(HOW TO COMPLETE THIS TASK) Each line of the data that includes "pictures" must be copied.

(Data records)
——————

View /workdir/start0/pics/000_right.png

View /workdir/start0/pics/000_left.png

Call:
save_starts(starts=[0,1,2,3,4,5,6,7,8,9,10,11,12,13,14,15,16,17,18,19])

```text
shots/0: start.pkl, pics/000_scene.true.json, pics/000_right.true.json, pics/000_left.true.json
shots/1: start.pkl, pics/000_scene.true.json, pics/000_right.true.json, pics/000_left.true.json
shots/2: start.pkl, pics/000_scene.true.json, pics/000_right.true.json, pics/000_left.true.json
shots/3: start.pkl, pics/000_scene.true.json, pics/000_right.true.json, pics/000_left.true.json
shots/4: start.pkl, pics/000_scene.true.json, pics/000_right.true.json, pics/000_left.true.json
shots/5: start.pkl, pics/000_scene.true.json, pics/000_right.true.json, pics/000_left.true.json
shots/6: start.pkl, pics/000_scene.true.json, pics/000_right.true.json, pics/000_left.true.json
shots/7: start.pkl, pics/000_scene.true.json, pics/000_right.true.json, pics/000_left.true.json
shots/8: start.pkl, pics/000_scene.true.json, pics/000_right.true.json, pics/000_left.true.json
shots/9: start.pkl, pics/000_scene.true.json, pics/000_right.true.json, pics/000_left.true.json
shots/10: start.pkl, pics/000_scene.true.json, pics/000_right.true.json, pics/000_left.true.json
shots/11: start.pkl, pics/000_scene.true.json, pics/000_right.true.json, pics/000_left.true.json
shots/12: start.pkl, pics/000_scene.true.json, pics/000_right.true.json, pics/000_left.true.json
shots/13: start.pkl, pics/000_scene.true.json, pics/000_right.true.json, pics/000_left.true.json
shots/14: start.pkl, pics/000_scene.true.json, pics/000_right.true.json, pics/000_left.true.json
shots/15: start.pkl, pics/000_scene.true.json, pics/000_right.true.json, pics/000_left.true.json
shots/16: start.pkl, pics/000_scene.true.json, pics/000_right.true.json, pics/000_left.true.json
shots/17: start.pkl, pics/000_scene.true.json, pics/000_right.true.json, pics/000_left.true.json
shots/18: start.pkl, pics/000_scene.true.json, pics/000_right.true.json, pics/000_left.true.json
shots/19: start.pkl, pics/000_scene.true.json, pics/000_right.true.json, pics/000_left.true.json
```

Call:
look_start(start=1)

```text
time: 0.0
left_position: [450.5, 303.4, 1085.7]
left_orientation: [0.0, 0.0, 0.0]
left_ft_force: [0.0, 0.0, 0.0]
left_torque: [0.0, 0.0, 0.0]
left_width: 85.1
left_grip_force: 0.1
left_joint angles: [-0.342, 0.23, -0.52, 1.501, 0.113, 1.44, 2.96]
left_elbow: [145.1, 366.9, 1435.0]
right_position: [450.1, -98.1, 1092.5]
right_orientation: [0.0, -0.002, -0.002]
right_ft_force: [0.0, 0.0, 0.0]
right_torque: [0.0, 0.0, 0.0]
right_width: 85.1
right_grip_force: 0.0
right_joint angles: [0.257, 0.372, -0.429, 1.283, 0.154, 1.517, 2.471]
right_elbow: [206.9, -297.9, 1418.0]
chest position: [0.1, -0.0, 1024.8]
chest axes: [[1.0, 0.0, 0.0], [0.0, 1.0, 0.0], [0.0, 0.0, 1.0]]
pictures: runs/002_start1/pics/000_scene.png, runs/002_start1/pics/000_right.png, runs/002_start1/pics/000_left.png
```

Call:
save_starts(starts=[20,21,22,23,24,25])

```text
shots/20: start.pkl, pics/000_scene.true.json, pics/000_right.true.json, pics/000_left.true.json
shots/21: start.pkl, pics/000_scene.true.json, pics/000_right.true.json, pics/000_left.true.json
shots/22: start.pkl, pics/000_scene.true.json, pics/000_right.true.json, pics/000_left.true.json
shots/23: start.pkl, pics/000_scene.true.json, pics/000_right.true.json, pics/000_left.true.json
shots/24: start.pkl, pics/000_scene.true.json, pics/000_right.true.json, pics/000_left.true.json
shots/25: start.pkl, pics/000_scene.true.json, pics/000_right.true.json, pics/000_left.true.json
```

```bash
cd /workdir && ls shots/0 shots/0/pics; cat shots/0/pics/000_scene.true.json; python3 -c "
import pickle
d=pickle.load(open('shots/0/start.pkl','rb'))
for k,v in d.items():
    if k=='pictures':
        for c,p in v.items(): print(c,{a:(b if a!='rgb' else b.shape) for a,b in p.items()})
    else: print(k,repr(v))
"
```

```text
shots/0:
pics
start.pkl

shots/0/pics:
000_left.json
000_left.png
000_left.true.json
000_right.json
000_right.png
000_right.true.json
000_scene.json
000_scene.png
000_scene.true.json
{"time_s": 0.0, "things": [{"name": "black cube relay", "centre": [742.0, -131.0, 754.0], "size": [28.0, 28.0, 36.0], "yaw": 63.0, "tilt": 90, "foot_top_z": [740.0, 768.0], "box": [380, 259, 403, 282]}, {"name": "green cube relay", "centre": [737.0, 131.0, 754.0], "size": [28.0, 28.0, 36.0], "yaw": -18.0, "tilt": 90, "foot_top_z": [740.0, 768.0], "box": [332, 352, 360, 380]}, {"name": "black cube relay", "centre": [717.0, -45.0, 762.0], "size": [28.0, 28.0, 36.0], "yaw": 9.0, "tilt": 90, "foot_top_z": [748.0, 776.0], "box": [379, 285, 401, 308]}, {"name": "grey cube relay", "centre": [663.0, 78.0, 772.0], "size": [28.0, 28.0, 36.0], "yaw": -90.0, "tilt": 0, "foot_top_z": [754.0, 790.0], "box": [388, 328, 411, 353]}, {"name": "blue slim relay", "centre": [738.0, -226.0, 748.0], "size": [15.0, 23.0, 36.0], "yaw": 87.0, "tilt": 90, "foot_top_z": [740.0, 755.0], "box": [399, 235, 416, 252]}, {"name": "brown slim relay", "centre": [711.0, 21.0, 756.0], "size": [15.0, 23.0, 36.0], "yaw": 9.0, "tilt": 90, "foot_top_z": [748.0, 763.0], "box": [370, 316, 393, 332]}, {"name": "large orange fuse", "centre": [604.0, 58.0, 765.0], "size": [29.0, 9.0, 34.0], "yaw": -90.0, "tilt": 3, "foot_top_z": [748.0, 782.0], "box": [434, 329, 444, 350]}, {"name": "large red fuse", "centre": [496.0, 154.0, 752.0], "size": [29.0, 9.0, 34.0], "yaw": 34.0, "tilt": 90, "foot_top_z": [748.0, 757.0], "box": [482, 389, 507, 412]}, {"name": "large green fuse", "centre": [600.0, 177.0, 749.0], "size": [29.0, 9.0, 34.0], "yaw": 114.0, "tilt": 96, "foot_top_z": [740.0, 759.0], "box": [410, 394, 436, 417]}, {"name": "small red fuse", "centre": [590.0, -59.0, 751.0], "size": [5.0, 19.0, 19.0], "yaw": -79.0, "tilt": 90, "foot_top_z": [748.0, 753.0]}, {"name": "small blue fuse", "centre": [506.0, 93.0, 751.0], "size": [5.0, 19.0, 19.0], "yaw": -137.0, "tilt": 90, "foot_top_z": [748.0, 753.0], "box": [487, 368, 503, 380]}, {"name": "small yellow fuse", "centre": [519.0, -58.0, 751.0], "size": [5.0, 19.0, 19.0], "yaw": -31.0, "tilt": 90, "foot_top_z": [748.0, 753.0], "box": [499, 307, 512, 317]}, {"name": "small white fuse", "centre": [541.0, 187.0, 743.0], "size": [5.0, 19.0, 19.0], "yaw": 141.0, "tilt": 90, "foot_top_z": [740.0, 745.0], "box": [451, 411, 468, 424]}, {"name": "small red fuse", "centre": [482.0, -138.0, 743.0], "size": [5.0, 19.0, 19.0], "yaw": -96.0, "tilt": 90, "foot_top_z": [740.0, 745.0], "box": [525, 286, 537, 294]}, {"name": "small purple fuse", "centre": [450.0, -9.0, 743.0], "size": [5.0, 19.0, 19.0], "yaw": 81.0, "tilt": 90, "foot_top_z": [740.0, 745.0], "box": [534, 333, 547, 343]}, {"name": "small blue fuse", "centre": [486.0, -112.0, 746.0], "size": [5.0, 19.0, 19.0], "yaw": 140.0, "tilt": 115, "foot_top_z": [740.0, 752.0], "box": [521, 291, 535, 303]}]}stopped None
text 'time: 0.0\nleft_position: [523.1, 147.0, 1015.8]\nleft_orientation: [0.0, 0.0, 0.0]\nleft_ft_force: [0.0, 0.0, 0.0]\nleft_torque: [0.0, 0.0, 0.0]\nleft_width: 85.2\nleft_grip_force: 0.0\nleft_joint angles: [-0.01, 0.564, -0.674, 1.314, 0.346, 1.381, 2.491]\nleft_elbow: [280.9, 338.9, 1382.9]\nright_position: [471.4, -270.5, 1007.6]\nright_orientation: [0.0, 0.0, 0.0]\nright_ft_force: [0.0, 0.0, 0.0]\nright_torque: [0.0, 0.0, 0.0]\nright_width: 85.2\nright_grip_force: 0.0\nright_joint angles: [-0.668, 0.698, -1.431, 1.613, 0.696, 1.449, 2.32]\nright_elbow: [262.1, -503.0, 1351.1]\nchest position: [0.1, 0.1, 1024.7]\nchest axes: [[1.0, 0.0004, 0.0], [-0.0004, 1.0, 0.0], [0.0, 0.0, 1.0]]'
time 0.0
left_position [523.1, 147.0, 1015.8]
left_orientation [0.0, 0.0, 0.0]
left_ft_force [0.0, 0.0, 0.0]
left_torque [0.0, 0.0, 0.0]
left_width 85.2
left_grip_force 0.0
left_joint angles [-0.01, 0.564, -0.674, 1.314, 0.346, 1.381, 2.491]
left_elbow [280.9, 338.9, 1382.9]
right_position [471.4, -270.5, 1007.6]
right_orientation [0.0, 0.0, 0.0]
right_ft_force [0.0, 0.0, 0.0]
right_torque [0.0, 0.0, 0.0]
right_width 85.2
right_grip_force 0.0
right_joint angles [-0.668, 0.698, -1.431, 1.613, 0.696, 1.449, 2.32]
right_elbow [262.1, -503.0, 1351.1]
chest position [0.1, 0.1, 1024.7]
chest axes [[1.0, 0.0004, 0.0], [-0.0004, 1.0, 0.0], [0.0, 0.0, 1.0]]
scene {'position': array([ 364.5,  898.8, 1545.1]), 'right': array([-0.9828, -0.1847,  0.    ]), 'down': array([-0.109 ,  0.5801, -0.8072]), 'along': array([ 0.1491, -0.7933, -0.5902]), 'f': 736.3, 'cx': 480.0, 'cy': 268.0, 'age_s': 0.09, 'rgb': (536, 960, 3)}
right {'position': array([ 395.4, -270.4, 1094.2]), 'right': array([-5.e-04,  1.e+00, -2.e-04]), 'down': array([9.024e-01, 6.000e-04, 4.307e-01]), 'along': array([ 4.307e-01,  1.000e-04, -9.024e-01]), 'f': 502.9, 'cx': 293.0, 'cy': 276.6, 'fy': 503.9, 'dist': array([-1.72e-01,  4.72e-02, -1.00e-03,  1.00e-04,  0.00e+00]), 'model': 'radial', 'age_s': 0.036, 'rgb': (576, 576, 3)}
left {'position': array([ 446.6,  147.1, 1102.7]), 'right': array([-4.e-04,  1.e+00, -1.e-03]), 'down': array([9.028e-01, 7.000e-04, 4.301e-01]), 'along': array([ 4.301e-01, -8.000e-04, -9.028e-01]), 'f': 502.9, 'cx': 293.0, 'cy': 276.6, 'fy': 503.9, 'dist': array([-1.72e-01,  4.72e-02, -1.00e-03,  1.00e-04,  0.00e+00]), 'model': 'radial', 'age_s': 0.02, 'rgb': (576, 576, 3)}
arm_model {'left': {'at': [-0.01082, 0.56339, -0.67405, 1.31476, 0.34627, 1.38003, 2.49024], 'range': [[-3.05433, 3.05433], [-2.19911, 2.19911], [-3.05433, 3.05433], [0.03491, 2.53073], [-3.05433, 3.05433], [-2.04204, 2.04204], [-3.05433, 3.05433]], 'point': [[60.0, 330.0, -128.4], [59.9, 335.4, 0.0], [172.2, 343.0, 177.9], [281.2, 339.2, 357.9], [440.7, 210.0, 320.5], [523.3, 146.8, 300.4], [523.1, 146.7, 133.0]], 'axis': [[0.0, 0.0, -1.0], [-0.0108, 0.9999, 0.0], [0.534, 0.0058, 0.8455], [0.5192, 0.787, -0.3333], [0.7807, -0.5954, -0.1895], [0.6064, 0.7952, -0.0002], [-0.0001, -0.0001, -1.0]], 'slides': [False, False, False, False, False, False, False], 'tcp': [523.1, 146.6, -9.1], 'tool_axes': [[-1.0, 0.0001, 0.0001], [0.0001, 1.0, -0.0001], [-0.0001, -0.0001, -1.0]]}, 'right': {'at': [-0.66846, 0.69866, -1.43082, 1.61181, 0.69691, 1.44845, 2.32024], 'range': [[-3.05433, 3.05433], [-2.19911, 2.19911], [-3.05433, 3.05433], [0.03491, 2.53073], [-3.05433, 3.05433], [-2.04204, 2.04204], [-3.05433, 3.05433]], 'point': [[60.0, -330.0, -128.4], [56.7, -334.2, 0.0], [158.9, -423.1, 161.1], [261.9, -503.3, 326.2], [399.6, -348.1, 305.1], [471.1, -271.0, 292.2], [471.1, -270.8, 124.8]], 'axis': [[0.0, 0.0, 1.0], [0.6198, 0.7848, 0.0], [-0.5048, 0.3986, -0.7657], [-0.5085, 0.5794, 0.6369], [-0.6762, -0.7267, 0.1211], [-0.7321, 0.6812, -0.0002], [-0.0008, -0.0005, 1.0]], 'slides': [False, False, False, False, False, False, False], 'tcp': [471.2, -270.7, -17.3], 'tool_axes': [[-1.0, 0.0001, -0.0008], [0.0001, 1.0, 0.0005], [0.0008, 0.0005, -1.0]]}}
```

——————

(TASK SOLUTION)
pictures: runs/002_start1/pics/000_scene.png, runs/002_start1/pics/000_right.png, runs/002_start1/pics/000_left.png
    if k=='pictures':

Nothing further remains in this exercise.